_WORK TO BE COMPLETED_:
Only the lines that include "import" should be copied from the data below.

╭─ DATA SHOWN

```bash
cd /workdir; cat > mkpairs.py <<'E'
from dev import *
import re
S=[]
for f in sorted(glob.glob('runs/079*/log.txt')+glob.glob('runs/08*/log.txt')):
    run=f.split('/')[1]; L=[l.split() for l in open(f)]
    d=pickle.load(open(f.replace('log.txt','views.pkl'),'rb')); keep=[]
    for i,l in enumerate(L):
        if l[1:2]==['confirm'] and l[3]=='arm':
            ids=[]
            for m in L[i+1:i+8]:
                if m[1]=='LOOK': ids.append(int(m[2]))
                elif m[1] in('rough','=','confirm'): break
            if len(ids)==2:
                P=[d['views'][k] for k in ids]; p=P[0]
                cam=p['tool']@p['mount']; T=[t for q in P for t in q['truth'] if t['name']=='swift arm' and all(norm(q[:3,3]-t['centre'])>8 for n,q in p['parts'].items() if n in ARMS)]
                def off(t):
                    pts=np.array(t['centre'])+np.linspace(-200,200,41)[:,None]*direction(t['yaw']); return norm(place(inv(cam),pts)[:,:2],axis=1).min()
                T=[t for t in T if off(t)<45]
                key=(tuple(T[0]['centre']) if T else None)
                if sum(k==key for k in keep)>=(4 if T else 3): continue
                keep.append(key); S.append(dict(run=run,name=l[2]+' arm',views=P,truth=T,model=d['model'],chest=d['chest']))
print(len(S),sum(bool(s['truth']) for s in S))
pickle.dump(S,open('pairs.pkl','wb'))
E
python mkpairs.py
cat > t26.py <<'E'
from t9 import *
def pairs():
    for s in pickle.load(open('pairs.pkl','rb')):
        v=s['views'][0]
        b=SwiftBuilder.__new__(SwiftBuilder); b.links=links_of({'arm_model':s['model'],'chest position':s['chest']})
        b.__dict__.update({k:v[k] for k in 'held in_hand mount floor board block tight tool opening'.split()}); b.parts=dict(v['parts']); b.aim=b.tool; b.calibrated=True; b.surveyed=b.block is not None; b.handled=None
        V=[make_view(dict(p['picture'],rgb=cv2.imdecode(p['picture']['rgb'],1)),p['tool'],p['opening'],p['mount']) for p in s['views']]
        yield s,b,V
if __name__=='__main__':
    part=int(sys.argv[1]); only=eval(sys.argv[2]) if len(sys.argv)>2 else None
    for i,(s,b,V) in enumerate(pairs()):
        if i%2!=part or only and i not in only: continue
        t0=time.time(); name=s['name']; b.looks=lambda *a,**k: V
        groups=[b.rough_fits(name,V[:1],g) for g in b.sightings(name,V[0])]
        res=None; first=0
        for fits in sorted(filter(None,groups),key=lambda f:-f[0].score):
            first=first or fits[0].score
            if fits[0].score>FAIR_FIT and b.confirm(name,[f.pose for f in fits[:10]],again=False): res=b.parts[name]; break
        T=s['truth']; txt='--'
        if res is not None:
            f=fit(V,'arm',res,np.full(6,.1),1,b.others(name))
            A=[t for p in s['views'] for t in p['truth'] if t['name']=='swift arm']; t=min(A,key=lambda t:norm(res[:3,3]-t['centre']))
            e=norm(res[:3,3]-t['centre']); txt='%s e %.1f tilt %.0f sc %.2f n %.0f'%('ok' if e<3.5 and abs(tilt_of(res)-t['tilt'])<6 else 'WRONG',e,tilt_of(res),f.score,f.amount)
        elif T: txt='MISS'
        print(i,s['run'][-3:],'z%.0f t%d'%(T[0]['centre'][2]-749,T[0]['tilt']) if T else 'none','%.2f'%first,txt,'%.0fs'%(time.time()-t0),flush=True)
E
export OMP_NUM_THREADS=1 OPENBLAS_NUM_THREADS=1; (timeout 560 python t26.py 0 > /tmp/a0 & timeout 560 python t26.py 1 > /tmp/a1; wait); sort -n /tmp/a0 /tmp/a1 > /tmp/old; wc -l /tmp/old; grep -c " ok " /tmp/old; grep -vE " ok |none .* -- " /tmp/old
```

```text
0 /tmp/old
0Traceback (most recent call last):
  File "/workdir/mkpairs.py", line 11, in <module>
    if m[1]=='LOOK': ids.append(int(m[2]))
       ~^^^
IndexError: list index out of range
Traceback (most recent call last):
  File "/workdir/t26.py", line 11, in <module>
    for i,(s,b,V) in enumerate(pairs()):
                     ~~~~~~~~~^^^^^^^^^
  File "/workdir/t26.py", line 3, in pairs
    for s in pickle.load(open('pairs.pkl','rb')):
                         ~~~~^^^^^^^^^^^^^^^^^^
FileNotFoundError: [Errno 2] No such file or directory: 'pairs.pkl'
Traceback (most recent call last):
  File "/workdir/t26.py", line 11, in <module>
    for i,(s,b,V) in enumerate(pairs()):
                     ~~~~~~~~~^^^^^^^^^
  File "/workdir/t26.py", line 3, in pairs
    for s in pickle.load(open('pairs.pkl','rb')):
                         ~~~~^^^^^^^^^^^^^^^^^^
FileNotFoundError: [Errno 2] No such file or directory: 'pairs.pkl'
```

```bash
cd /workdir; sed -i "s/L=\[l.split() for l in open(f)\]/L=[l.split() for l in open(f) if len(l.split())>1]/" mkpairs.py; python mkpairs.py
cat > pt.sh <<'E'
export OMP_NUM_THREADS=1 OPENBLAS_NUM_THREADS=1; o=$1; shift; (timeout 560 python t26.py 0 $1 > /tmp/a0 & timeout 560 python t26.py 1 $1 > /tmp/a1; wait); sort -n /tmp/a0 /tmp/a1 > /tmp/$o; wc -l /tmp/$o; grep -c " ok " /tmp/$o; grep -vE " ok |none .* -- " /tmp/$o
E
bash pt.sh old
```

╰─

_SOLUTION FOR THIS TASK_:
from dev import *
import re
from t9 import *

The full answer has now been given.